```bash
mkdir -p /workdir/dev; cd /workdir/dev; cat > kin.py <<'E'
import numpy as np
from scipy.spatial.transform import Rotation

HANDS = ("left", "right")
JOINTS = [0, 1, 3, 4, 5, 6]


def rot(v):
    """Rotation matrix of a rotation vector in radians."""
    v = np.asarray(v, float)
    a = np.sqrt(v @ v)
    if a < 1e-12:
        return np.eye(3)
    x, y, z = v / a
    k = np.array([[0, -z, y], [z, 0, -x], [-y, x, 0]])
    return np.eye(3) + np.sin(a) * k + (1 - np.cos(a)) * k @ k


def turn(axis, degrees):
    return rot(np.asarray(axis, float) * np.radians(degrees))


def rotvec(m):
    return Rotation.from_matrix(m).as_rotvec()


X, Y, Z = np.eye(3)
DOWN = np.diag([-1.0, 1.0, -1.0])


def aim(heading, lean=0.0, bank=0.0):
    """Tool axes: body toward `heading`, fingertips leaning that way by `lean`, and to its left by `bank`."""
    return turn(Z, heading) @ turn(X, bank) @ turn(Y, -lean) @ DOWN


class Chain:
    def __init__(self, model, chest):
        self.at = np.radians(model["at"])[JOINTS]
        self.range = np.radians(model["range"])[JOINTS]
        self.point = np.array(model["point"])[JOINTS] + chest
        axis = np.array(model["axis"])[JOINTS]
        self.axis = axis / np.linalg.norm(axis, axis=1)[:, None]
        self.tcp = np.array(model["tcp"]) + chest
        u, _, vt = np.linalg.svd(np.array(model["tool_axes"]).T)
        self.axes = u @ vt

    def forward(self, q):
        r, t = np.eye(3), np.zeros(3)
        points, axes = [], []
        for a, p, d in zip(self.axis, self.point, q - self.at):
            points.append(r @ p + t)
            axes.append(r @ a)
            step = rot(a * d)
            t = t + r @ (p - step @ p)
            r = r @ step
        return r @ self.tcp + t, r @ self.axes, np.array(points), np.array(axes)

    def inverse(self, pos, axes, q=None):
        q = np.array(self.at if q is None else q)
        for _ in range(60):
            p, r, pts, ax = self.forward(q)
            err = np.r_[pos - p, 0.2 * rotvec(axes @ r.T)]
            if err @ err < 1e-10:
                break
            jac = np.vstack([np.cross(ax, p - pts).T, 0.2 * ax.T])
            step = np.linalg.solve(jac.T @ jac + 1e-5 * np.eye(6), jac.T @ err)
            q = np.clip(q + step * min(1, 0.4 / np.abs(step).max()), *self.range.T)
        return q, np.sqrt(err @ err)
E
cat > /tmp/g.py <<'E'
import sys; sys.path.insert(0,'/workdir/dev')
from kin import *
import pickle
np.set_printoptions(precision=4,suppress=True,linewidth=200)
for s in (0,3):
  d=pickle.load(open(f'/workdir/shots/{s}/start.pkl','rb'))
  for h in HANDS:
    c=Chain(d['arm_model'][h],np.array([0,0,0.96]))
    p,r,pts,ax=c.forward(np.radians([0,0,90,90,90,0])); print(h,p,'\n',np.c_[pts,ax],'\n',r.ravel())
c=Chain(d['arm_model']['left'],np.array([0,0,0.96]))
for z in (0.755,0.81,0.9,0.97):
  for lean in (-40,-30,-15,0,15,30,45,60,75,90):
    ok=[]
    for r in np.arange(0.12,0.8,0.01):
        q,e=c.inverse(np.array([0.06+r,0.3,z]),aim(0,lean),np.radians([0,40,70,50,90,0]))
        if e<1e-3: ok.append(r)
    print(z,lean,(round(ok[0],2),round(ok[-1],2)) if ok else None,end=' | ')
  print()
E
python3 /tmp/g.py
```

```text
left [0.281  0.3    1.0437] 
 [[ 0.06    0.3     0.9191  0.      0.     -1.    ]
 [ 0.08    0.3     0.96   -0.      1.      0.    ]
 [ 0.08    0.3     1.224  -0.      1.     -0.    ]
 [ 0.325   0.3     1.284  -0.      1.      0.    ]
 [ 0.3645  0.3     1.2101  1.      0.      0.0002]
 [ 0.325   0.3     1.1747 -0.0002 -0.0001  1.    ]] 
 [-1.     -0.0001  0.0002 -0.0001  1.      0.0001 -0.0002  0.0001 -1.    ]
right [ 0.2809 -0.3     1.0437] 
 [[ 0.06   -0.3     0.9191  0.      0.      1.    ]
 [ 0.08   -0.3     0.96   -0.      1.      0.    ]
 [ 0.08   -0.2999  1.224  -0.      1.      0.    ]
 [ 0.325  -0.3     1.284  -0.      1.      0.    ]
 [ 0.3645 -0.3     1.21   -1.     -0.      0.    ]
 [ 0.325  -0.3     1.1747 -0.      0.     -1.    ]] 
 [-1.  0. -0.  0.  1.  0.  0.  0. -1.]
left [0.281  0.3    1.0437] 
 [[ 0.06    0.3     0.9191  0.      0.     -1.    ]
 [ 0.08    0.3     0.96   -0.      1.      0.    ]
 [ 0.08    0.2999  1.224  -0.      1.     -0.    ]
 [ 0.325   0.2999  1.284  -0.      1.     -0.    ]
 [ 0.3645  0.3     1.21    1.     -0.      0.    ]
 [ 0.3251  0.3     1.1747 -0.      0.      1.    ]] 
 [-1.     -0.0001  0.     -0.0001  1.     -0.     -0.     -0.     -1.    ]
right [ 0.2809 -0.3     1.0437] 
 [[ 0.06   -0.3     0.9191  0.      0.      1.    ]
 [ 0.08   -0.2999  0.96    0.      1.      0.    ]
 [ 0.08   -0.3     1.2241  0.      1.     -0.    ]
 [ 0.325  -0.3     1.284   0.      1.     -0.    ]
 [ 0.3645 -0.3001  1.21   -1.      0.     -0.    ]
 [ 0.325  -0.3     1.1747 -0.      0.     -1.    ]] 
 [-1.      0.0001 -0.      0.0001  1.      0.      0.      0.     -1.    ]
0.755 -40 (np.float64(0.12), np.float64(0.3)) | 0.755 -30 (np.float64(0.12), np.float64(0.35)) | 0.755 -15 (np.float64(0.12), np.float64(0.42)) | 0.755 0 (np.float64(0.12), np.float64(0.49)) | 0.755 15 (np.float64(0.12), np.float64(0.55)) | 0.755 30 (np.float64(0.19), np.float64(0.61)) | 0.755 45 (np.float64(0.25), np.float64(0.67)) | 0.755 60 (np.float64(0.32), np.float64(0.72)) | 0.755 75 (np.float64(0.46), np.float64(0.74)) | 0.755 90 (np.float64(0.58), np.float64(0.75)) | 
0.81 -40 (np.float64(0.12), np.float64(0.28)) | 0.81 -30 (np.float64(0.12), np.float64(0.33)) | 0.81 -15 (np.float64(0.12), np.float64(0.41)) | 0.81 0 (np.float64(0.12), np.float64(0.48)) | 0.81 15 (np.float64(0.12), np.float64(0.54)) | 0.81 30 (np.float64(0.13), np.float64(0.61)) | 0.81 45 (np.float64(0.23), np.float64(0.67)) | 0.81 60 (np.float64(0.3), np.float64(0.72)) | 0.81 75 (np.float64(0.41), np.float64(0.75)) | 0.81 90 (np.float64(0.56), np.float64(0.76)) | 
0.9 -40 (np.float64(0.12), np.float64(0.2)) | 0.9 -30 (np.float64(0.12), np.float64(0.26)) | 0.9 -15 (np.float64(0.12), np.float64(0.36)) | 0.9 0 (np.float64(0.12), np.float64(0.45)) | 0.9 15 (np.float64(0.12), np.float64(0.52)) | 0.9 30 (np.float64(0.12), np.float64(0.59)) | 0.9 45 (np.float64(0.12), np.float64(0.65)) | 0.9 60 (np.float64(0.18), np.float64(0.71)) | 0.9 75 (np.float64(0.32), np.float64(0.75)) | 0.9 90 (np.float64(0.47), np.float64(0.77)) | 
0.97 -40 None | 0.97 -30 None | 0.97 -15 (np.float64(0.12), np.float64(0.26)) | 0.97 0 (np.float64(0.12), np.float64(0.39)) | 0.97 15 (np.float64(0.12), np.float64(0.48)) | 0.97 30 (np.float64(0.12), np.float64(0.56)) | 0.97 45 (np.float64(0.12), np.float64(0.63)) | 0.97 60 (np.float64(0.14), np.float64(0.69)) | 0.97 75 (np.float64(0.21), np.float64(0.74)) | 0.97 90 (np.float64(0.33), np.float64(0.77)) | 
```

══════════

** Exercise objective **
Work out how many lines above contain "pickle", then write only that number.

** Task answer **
2